Afeto
Com afeto designamos cada mudança de potencial na sensibilidade que é provocada por um motivo exterior. É ligada sempre a uma tendência, sem entretanto confundir-se com ela. (Mudança de disposição não significa evidentemente uma modificação na estrutura natural da sensibilidade, mas uma determinação intrínseca, análoga ao que na região cognoscitiva, se nomeia com o termo escolástico intencional). Pela definição dada os afetos pertencem aos sentimentos, formando entre eles uma categoria própria ao lado das tendências afetivas.
A confusão reinante na terminologia desse termo e daqueles que lhe são relacionados, torna-os particularmente visível no fato de que afeto (fr. affection) aplica-se ao mesmo tempo num sentido mais restrito e exclusivo aos fatos hedônicos, de prazer e dor, que figuram como subgrupos dos afetos no sentido mais amplo, e sendo de uma natureza menos complexa apoiam-se, como tais, às emoções propriamente ditas, que formam o segundo subgrupo dos afetos, ao lado de prazer e dor, mas que, por sua parte, em outra terminologia, incluem esses últimos. As emoções propriamente ditas são a cólera, o medo, a esperança, etc., e parece evidente que só o maior grau de complexidade as distingue dos afetos hedônicos. A posição dos afetos perante as tendências, que em nossa definição damos como condição necessária, essencial para a existência de um afeto é exposta por Maine de Biran: "O afeto é o que resta de uma sensação completa, quando dela se separa a individualidade pessoal ou o ego e, com ele, toda forma de tempo ou de espaço, ou quando a idéia de sensação se acha reduzida à simples sensação sem idéia de qualquer espécie". As tendências podem ser ou inclinações ou paixões. As primeiras caracterizam-se pela relativa insignificância dos fatores fisiológicos que coincidem com um caráter mais constante, ao passo que as paixões são mais sensuais, mais veementes e impulsivas.

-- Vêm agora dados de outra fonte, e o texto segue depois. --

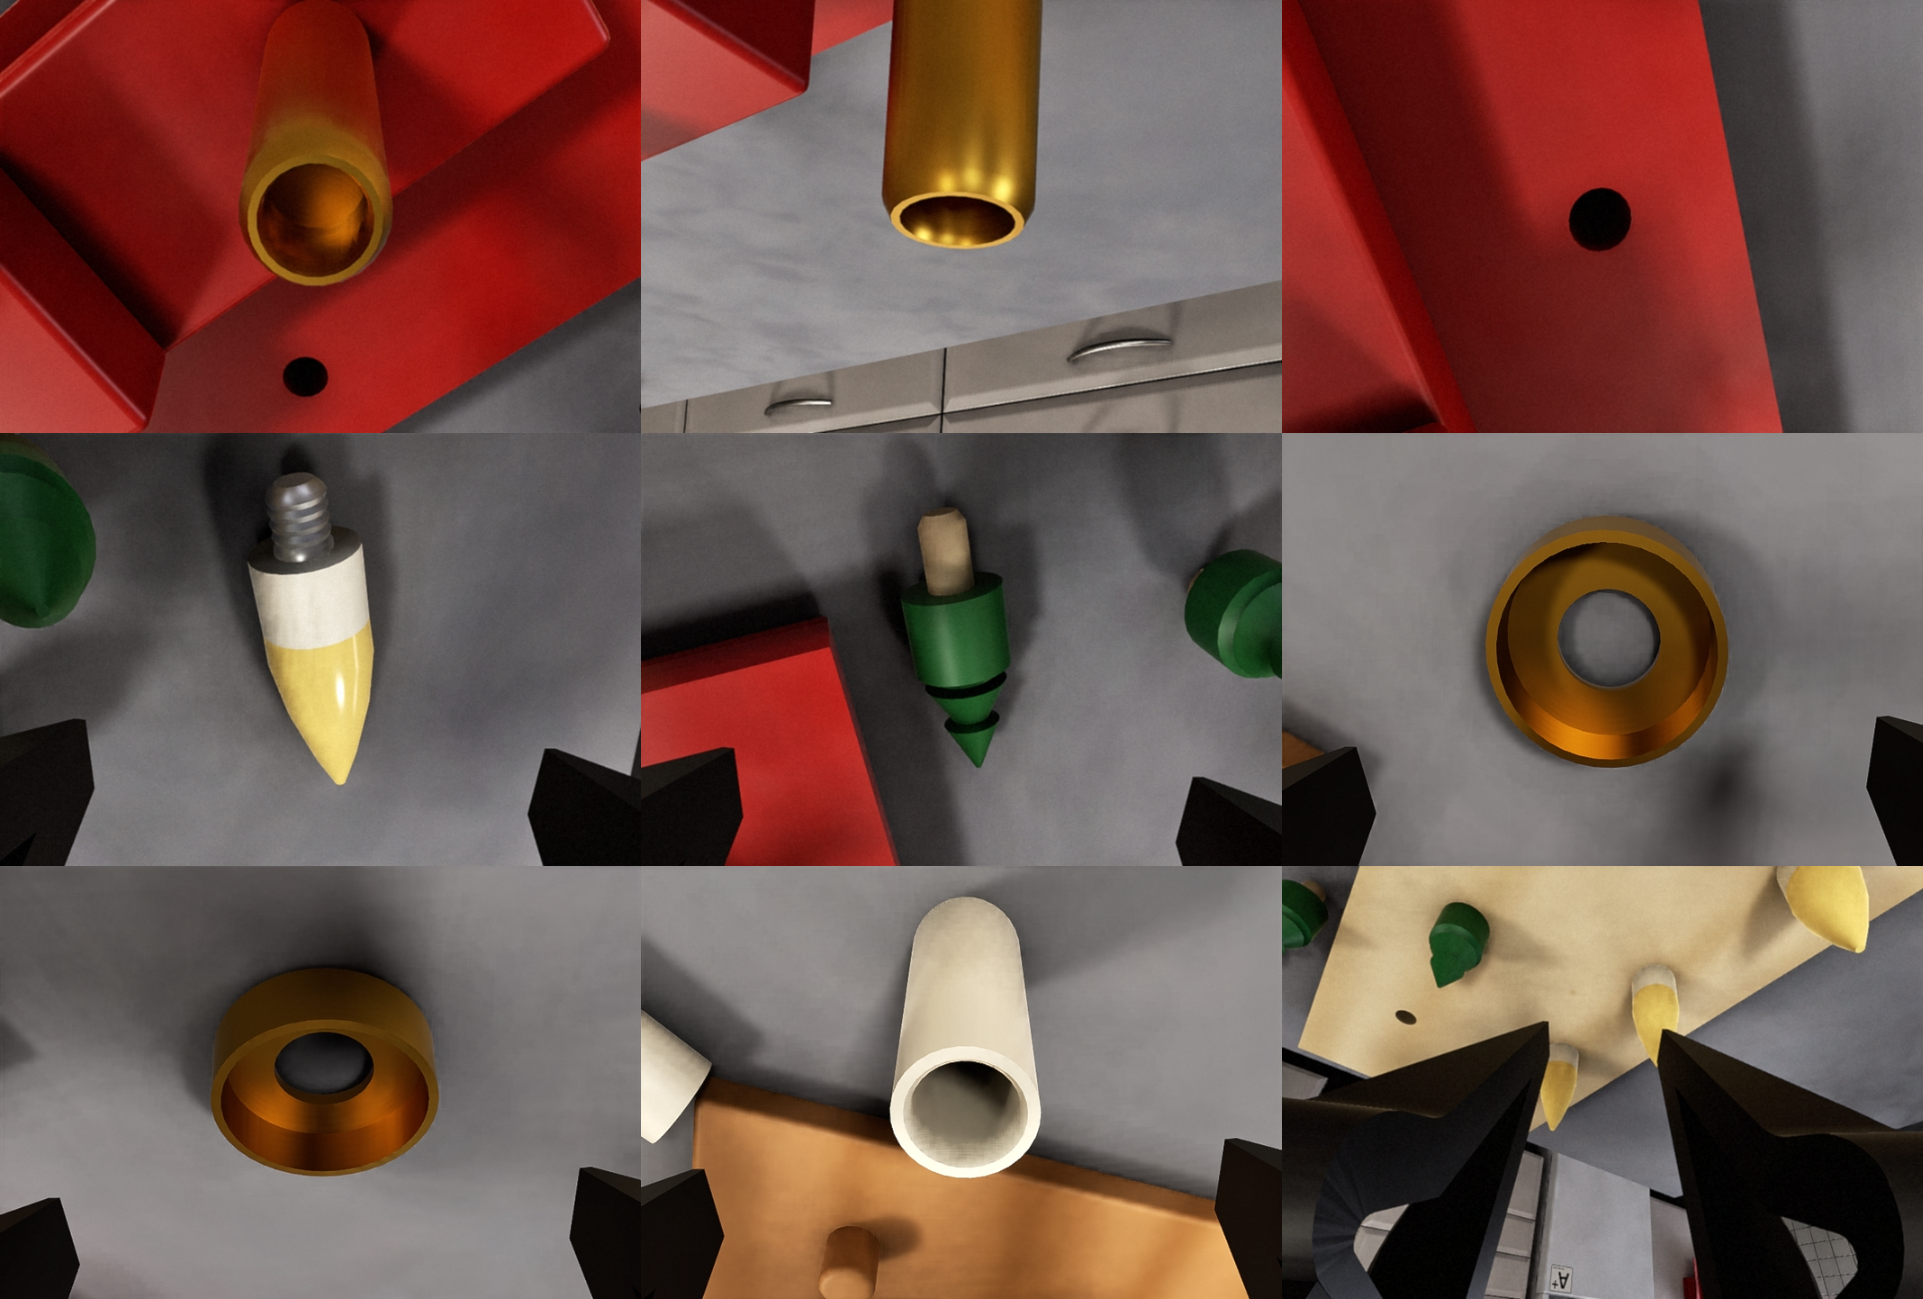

As paixões diferem das emoções não só pela inclusão nas primeiras de uma tendência ativa, como também e exatamente por isso de uma ainda maior complexidade, sendo a paixão, definida por Gay, como "um prazer ou dor, oriundo da previsão de um futuro prazer ou dor".
As inclinações se chamam eletivas quando têm por objeto não uma classe de seres mas um indivíduo, tornando-se esse termo, derivado do francês (inclination élective) em nosso idioma um sinônimo de afeição. (do ing. affection, igual ao fr. affection, coincide com o nosso afeto e tem, no uso popular (inglês) ou com rigor (francês) também o sentido secundário de nossa afeição). Os termos introduzidos estão distribuídos em: Sentimentos I – afetos: 1) afetos hedônicos: prazer e dor; 2) emoções; II – tendências afetivas: 1) inclinações: a) inclinações gerais; b) inclinações eletivas (afeições); 2) paixões.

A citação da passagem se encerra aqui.